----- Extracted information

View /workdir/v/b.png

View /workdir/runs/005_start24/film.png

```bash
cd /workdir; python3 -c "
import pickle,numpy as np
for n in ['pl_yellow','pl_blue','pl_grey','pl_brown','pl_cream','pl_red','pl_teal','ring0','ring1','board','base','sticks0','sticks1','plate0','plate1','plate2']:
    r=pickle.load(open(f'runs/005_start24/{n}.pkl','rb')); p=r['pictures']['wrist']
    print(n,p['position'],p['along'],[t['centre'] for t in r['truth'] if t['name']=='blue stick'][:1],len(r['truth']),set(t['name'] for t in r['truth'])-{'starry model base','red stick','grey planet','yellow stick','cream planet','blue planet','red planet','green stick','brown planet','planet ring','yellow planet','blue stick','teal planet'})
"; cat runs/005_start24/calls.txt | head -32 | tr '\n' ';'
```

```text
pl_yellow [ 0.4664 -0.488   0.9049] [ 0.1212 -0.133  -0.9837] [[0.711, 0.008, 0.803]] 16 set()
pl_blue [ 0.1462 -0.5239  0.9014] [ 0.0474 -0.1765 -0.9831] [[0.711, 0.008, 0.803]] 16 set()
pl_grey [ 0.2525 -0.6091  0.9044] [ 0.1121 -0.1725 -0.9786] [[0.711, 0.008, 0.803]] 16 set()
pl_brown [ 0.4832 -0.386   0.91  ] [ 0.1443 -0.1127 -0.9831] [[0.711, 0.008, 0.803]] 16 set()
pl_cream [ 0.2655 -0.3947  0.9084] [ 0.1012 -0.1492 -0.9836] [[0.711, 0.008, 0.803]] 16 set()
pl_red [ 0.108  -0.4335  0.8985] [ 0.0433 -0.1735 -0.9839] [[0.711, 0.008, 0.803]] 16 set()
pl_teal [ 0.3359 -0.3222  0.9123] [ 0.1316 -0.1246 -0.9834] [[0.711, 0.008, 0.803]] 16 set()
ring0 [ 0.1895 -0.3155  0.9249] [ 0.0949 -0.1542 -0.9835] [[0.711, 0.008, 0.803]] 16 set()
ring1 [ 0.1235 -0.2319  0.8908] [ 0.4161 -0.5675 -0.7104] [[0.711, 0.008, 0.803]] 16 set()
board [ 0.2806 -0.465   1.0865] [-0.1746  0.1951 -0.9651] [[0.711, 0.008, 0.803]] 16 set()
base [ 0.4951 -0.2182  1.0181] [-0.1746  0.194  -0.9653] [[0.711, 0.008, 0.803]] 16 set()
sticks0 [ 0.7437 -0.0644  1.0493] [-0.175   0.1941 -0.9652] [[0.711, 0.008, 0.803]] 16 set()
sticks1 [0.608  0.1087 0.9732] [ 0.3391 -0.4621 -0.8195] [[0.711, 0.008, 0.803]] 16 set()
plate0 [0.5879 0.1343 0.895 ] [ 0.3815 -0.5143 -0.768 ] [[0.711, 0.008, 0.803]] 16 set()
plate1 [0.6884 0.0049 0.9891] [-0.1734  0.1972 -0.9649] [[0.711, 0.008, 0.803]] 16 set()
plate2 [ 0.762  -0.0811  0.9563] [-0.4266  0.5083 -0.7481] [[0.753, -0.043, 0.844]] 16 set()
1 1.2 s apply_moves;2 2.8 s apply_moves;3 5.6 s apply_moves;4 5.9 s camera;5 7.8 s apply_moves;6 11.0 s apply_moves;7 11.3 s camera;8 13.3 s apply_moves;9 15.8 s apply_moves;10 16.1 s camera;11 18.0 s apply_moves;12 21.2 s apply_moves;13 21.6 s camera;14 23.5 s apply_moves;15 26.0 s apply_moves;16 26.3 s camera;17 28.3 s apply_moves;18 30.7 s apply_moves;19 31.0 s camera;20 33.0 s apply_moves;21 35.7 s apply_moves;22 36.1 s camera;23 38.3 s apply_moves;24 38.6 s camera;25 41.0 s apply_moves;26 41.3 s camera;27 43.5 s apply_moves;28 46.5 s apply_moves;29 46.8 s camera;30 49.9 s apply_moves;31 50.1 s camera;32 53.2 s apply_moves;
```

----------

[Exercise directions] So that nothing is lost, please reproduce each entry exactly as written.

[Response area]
View /workdir/v/b.png

View /workdir/runs/005_start24/film.png

```bash
cd /workdir; python3 -c "
import pickle,numpy as np
for n in ['pl_yellow','pl_blue','pl_grey','pl_brown','pl_cream','pl_red','pl_teal','ring0','ring1','board','base','sticks0','sticks1','plate0','plate1','plate2']:
    r=pickle.load(open(f'runs/005_start24/{n}.pkl','rb')); p=r['pictures']['wrist']
    print(n,p['position'],p['along'],[t['centre'] for t in r['truth'] if t['name']=='blue stick'][:1],len(r['truth']),set(t['name'] for t in r['truth'])-{'starry model base','red stick','grey planet','yellow stick','cream planet','blue planet','red planet','green stick','brown planet','planet ring','yellow planet','blue stick','teal planet'})
"; cat runs/005_start24/calls.txt | head -32 | tr '\n' ';'
```

```text
pl_yellow [ 0.4664 -0.488   0.9049] [ 0.1212 -0.133  -0.9837] [[0.711, 0.008, 0.803]] 16 set()
pl_blue [ 0.1462 -0.5239  0.9014] [ 0.0474 -0.1765 -0.9831] [[0.711, 0.008, 0.803]] 16 set()
pl_grey [ 0.2525 -0.6091  0.9044] [ 0.1121 -0.1725 -0.9786] [[0.711, 0.008, 0.803]] 16 set()
pl_brown [ 0.4832 -0.386   0.91  ] [ 0.1443 -0.1127 -0.9831] [[0.711, 0.008, 0.803]] 16 set()
pl_cream [ 0.2655 -0.3947  0.9084] [ 0.1012 -0.1492 -0.9836] [[0.711, 0.008, 0.803]] 16 set()
pl_red [ 0.108  -0.4335  0.8985] [ 0.0433 -0.1735 -0.9839] [[0.711, 0.008, 0.803]] 16 set()
pl_teal [ 0.3359 -0.3222  0.9123] [ 0.1316 -0.1246 -0.9834] [[0.711, 0.008, 0.803]] 16 set()
ring0 [ 0.1895 -0.3155  0.9249] [ 0.0949 -0.1542 -0.9835] [[0.711, 0.008, 0.803]] 16 set()
ring1 [ 0.1235 -0.2319  0.8908] [ 0.4161 -0.5675 -0.7104] [[0.711, 0.008, 0.803]] 16 set()
board [ 0.2806 -0.465   1.0865] [-0.1746  0.1951 -0.9651] [[0.711, 0.008, 0.803]] 16 set()
base [ 0.4951 -0.2182  1.0181] [-0.1746  0.194  -0.9653] [[0.711, 0.008, 0.803]] 16 set()
sticks0 [ 0.7437 -0.0644  1.0493] [-0.175   0.1941 -0.9652] [[0.711, 0.008, 0.803]] 16 set()
sticks1 [0.608  0.1087 0.9732] [ 0.3391 -0.4621 -0.8195] [[0.711, 0.008, 0.803]] 16 set()
plate0 [0.5879 0.1343 0.895 ] [ 0.3815 -0.5143 -0.768 ] [[0.711, 0.008, 0.803]] 16 set()
plate1 [0.6884 0.0049 0.9891] [-0.1734  0.1972 -0.9649] [[0.711, 0.008, 0.803]] 16 set()
plate2 [ 0.762  -0.0811  0.9563] [-0.4266  0.5083 -0.7481] [[0.753, -0.043, 0.844]] 16 set()
1 1.2 s apply_moves;2 2.8 s apply_moves;3 5.6 s apply_moves;4 5.9 s camera;5 7.8 s apply_moves;6 11.0 s apply_moves;7 11.3 s camera;8 13.3 s apply_moves;9 15.8 s apply_moves;10 16.1 s camera;11 18.0 s apply_moves;12 21.2 s apply_moves;13 21.6 s camera;14 23.5 s apply_moves;15 26.0 s apply_moves;16 26.3 s camera;17 28.3 s apply_moves;18 30.7 s apply_moves;19 31.0 s camera;20 33.0 s apply_moves;21 35.7 s apply_moves;22 36.1 s camera;23 38.3 s apply_moves;24 38.6 s camera;25 41.0 s apply_moves;26 41.3 s camera;27 43.5 s apply_moves;28 46.5 s apply_moves;29 46.8 s camera;30 49.9 s apply_moves;31 50.1 s camera;32 53.2 s apply_moves;
```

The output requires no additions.